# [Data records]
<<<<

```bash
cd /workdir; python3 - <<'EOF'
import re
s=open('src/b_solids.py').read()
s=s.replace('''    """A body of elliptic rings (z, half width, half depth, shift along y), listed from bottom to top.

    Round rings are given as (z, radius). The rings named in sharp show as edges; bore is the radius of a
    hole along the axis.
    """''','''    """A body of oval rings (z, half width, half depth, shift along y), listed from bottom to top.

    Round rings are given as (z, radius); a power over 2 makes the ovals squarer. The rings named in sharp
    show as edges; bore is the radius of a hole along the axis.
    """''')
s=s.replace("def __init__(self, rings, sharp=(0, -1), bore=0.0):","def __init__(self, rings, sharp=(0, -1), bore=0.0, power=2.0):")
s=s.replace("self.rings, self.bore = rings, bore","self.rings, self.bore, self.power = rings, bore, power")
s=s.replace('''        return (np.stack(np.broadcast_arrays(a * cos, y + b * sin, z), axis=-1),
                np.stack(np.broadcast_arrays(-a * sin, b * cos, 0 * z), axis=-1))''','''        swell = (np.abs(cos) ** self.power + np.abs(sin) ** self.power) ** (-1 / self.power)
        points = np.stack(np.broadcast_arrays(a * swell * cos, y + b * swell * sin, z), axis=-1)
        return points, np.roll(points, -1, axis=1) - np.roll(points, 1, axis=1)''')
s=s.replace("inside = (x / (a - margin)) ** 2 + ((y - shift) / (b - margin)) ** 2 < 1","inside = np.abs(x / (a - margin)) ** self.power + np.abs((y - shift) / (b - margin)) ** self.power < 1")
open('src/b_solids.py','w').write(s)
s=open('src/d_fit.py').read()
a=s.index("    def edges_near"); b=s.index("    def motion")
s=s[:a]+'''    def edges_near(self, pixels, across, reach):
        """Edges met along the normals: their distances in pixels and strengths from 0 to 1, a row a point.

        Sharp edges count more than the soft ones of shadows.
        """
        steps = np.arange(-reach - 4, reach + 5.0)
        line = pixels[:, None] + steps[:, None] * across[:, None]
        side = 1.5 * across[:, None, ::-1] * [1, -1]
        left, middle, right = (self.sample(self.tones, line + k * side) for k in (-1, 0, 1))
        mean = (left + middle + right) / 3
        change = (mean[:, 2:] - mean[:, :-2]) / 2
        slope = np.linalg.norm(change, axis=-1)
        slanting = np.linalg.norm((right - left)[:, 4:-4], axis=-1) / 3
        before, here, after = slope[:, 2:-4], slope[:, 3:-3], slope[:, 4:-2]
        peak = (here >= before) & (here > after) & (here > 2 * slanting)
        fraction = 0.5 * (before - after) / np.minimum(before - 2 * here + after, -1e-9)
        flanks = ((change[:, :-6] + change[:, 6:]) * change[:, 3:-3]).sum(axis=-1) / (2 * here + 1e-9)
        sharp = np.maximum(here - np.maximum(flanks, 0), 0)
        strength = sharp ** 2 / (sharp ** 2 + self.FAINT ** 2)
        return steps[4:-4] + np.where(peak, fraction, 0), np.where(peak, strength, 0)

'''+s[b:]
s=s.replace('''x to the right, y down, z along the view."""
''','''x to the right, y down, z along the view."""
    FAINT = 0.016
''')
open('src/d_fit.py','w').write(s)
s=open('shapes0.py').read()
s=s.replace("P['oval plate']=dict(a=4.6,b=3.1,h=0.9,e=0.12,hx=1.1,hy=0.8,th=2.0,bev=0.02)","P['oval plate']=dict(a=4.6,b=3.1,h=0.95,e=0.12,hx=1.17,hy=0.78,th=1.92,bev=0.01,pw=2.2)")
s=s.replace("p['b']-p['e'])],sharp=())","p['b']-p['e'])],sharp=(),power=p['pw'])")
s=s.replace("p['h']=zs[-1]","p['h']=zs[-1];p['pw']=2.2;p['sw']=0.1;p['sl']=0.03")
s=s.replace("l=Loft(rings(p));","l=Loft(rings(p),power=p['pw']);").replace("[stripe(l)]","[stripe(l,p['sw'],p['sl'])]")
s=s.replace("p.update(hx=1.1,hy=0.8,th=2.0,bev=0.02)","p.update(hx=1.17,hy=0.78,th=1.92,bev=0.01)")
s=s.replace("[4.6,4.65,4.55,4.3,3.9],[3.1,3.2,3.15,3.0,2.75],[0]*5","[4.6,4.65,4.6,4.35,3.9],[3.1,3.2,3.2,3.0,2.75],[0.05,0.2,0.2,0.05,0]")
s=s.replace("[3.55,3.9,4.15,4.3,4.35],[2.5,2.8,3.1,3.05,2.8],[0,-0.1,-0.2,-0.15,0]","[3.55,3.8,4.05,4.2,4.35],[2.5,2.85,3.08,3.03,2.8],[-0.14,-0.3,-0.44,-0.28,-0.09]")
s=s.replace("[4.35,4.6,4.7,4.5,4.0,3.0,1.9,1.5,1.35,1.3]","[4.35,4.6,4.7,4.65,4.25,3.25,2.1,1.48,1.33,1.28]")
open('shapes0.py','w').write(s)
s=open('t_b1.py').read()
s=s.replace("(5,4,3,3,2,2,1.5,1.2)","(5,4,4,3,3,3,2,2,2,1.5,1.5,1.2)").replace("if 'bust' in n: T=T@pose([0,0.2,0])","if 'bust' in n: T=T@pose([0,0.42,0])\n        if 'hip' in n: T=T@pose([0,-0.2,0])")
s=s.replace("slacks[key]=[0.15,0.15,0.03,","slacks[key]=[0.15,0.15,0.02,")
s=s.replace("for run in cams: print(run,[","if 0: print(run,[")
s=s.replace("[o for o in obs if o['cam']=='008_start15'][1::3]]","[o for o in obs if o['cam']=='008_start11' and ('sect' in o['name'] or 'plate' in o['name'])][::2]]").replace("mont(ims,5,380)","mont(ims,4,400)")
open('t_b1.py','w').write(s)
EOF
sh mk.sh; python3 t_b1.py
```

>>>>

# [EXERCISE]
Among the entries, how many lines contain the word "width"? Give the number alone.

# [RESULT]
2